2人はこのようなステータスだった。杉本ははぐれ勇者、ユーメルは魔人、この世界の種族は実に便利なものだ。

結果から言うと、今の勇者たちでは分が悪い。ただ、これであいつが余裕だった理由も分かった。

しかし、ブラフマーのやつはやり過ぎだ。ユーメルに関してはステータス値を+200000もしている。この世界でこんなことをすれば、断トツで世界最強になってしまうのではないだろうか。


(俺とアスモデウスで相手をするしかないか。)


「ど〜〜したんですかあ?そんな難しい顔しちゃって〜。まさか、実力の差に気がついたんですかあ?」


「いえ、貴方程度に負ける私ではありません。」


「はあ?」


俺の言葉に反応し、ユーメルは俺を睨む。


「てめえ。調子乗ってんじゃねえぞ。」


「あら、本当のことを言っただけですが。気に障りましたか?」


「イ、イヅナさん!」


あからさまな俺の挑発。颯太はそれを良しとしないのか、俺の方を向く。しかし、俺はやめるつもりはない。このままいけば間違いなく、俺の挑発に乗ったユーメルと戦うこととなる。

この場で1番の実力(俺やアスモデウスを除く)の持ち主がこのユーメルだ。俺が戦うのが得策といえよう。

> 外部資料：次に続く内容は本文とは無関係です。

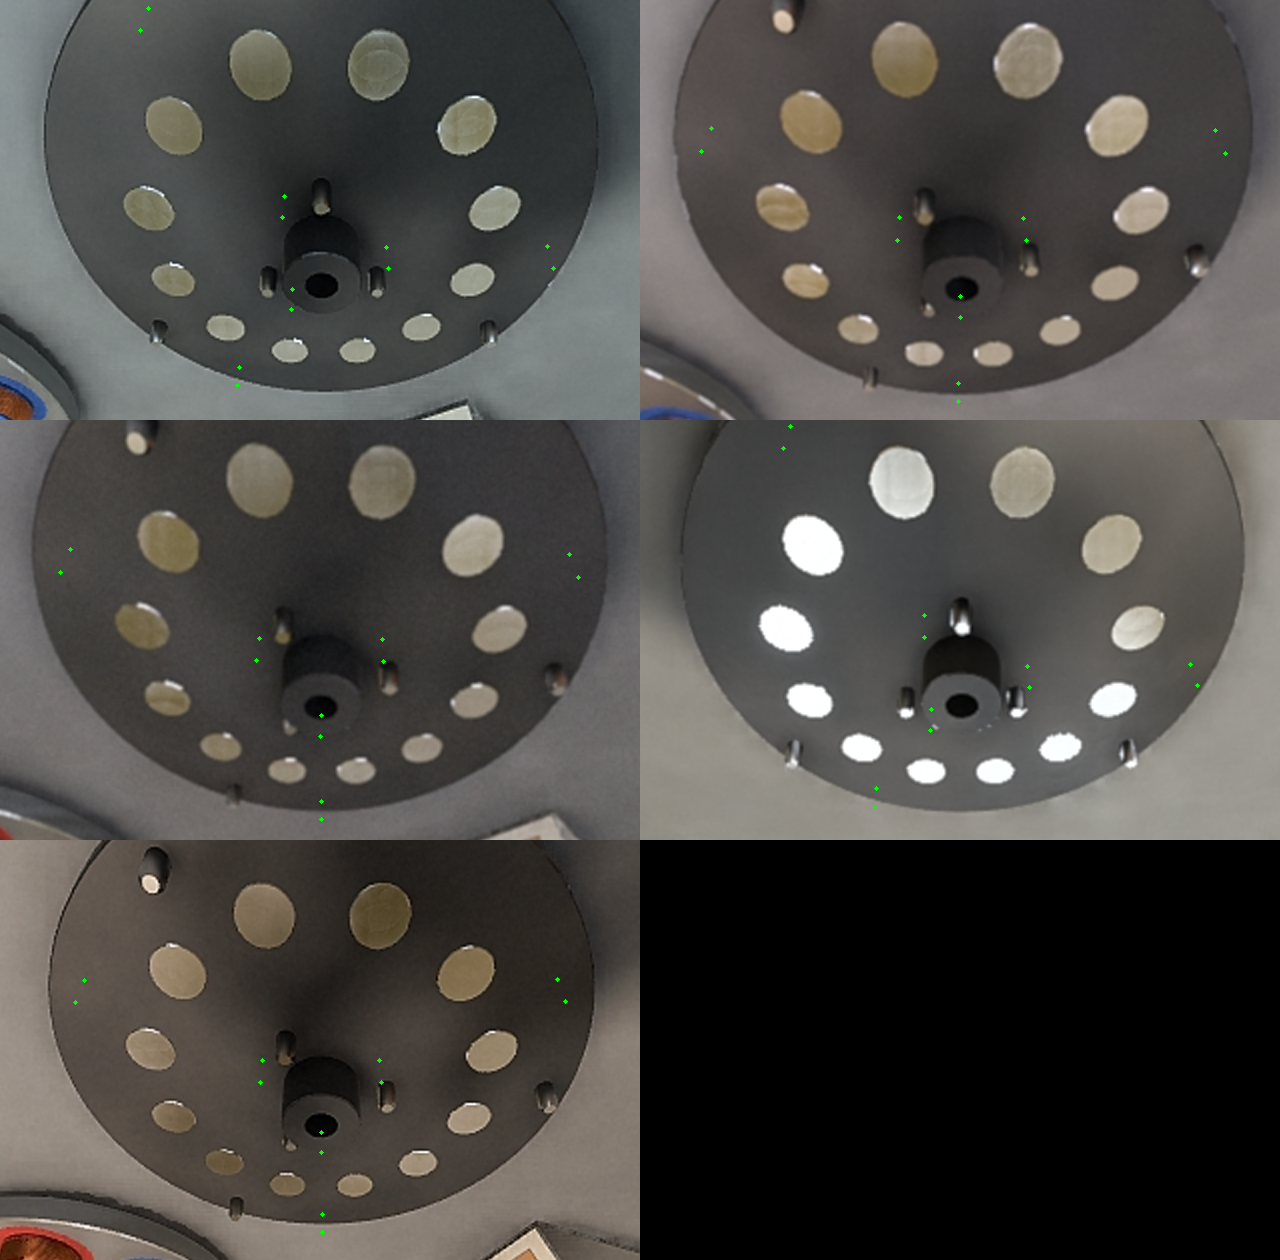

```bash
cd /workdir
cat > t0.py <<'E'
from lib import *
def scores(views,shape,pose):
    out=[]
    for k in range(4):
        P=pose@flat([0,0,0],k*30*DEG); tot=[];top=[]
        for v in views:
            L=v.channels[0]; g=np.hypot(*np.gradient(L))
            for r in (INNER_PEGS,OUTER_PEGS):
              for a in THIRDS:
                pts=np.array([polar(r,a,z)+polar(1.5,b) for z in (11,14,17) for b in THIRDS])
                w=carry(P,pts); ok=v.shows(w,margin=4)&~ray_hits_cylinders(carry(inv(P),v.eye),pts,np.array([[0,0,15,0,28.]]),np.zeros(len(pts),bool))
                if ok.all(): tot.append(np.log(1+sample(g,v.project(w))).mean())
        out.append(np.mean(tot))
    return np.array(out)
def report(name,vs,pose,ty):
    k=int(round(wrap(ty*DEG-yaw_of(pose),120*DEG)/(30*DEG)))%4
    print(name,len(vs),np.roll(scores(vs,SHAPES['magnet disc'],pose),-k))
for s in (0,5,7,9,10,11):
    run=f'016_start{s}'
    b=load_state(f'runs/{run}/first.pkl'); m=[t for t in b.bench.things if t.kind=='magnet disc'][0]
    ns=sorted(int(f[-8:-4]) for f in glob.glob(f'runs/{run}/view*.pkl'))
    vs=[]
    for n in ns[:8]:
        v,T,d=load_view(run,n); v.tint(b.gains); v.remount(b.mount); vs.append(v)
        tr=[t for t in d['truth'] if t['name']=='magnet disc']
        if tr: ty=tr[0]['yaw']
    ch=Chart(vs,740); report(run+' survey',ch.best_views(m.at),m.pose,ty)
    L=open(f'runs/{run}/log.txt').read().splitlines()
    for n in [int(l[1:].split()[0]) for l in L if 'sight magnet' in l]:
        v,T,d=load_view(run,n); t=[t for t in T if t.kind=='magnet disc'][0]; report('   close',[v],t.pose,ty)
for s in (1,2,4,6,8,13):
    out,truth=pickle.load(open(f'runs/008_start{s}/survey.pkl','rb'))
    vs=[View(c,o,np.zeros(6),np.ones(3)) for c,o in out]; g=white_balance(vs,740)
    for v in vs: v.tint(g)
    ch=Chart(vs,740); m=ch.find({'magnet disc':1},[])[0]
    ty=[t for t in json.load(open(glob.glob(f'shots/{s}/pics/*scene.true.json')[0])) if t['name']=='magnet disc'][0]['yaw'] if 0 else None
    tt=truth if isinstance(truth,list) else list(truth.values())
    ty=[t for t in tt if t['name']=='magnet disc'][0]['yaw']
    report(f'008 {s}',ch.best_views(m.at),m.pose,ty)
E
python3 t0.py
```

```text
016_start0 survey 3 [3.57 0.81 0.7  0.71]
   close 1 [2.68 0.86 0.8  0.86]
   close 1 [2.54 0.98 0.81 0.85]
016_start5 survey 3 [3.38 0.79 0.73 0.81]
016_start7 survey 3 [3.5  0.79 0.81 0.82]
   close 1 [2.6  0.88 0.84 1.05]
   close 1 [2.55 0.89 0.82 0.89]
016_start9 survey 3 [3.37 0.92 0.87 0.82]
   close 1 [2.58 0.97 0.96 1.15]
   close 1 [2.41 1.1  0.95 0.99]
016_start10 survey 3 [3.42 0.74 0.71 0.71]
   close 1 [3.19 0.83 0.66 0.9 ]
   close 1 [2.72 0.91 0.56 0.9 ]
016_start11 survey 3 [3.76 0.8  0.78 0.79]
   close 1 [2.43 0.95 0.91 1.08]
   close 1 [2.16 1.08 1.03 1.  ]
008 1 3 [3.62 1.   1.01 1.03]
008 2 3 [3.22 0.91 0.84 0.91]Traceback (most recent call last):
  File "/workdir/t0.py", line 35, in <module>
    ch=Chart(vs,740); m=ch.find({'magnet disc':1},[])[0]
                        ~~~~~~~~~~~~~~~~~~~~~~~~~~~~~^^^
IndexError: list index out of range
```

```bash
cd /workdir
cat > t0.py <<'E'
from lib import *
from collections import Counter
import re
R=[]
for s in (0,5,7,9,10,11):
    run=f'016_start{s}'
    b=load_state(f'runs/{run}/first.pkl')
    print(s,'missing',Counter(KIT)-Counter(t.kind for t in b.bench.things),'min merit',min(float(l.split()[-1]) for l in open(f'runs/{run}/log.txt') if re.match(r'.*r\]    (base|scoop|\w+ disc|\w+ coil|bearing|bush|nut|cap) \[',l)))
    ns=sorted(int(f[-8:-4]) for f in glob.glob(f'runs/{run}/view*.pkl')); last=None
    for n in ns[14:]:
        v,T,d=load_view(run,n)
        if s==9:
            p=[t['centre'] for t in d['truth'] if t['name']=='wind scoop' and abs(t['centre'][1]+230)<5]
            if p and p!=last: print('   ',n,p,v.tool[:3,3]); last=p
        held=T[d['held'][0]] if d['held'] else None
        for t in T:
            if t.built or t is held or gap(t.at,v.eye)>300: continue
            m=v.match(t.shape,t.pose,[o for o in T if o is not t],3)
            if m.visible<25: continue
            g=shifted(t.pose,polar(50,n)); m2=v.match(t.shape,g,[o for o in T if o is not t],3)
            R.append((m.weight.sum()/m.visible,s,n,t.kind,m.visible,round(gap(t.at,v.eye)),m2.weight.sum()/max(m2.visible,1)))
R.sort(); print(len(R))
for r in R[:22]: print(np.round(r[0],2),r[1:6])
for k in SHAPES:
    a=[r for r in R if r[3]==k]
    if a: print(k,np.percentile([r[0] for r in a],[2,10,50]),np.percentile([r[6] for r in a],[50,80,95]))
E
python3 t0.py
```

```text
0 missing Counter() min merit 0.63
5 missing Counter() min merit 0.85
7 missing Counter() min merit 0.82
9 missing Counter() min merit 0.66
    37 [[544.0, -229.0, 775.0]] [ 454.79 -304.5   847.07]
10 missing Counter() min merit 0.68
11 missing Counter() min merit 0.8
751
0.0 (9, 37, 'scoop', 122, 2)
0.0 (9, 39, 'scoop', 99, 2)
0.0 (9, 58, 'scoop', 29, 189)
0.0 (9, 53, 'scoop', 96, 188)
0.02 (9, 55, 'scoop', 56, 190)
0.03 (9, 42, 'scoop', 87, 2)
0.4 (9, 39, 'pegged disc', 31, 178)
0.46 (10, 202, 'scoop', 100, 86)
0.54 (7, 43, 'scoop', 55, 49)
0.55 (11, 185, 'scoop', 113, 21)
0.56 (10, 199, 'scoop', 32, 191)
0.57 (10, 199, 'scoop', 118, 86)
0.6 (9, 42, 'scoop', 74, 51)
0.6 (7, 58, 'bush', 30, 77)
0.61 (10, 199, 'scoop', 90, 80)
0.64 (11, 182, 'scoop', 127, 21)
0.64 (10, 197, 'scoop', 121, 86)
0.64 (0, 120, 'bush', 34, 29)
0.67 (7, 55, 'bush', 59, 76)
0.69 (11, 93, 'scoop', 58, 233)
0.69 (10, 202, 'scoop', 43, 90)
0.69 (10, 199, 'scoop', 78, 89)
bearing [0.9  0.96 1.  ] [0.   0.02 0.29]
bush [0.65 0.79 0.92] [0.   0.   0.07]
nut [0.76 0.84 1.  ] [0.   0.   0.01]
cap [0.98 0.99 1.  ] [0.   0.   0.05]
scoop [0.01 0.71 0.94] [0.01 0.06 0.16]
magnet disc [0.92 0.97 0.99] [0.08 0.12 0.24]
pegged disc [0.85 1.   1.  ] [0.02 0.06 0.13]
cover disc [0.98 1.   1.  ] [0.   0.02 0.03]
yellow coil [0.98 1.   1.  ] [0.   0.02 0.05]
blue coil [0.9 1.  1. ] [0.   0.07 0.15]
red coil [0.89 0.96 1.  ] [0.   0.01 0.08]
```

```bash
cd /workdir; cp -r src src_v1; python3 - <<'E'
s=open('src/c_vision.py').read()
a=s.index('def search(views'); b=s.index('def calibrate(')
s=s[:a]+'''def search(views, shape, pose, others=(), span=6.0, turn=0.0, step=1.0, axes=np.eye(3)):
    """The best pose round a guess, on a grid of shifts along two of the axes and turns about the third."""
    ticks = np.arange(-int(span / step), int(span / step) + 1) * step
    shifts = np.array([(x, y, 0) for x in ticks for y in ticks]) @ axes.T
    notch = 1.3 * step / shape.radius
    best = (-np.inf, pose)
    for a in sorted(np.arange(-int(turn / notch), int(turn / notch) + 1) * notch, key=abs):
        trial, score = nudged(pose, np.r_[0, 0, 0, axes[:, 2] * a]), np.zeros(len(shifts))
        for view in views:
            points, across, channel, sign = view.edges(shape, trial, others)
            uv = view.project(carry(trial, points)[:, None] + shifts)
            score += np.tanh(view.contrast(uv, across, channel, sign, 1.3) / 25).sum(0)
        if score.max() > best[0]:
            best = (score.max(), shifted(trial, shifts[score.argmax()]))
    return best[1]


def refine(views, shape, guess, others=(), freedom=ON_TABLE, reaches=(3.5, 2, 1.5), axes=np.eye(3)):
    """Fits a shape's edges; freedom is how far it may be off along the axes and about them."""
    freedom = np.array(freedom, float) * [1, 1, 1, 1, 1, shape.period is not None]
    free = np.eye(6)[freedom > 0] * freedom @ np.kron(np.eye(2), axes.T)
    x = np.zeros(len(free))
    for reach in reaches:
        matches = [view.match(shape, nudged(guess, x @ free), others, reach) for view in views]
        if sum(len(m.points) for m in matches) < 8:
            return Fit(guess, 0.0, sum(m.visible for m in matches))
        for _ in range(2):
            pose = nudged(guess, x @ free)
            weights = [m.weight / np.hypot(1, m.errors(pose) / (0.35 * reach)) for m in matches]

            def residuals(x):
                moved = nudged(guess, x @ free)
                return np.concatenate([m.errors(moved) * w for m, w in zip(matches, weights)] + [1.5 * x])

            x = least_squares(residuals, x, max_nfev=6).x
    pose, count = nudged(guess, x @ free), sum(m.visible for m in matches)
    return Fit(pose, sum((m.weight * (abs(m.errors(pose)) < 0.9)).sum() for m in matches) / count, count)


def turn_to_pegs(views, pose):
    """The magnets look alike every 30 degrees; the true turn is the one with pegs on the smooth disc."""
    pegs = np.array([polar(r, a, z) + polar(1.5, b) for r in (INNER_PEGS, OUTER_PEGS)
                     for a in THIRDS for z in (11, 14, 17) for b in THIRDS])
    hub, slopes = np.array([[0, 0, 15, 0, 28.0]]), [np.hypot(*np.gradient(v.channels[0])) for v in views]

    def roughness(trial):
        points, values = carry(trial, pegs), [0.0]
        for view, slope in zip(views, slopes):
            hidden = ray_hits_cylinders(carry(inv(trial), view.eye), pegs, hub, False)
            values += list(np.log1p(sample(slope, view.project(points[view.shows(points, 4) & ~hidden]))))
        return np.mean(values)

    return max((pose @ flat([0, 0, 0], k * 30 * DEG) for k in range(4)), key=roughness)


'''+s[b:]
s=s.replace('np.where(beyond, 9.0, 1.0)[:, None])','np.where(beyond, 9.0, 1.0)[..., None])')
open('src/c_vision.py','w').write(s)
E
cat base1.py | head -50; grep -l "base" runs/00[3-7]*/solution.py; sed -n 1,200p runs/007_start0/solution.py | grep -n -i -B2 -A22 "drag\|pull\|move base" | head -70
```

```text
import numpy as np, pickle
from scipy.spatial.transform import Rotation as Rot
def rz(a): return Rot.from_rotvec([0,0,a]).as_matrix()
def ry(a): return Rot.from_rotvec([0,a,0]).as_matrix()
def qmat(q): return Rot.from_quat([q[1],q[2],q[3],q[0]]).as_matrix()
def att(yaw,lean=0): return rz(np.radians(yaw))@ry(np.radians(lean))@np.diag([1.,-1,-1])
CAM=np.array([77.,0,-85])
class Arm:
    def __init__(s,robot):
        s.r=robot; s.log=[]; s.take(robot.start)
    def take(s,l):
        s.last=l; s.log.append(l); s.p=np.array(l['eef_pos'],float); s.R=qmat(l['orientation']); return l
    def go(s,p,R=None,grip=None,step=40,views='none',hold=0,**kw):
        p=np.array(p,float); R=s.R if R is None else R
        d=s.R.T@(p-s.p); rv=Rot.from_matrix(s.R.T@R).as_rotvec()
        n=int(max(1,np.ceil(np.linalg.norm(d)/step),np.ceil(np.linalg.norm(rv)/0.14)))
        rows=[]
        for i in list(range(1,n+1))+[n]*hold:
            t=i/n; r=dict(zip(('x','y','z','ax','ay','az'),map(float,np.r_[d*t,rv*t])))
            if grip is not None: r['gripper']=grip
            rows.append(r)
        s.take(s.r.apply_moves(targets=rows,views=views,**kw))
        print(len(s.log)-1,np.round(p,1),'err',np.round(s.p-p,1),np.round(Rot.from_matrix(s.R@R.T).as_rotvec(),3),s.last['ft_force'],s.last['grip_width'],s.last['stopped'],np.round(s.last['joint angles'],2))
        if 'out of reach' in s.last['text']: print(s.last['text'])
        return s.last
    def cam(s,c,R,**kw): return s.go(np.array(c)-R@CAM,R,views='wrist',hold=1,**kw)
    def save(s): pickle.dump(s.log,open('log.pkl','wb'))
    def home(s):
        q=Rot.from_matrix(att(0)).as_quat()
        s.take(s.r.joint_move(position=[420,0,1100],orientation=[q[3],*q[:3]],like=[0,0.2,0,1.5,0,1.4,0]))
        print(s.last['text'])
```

ユーメルは『倉庫』のスキルでしまっていた鎌を取り出す。


「やっさしい僕様もお怒りだ。殺してやる。」


ユーメルは俺と戦う気満々なようだ。しかし、そんなユーメルよりも先に俺に攻撃を仕掛けてくるものがいた。


「……イヅナ……イヅナ!!!」


杉本だ。全く、めんどくさい。


「皆さん。私が杉本さんを引き受けるので、その間、もう1人を頼むます。」


少しの間ならもつ。そう考えた俺は杉本を先に片付け、ユーメルの相手を勇者たちに頼んだ。


「任せてくれ。しかし、君1人で杉本は…。」


「大丈夫です。」


俺はそう応え、颯太の瞳を見つめる。


「ふっ。何故かわからないが、君ならなんとかしてくれる気がするよ。」


笑顔で颯太は言う。


「そうですか?」


「ああ、そうさ。」


颯太は俺に背を向け、ユーメルの方へと向きなおる。


「イヅナさん。頼んだ。」


「はい。頼まれました。」


「行くぞ!」


「「「おおお!!!」」」


勇者たちは一斉にユーメルに向かって行った。残った俺、いや、俺たち。


「それでは、やりますか。」


「ガァァアアア!!!」


その戦いが今、始まる。













更新サボり過ぎでした。申し訳ない。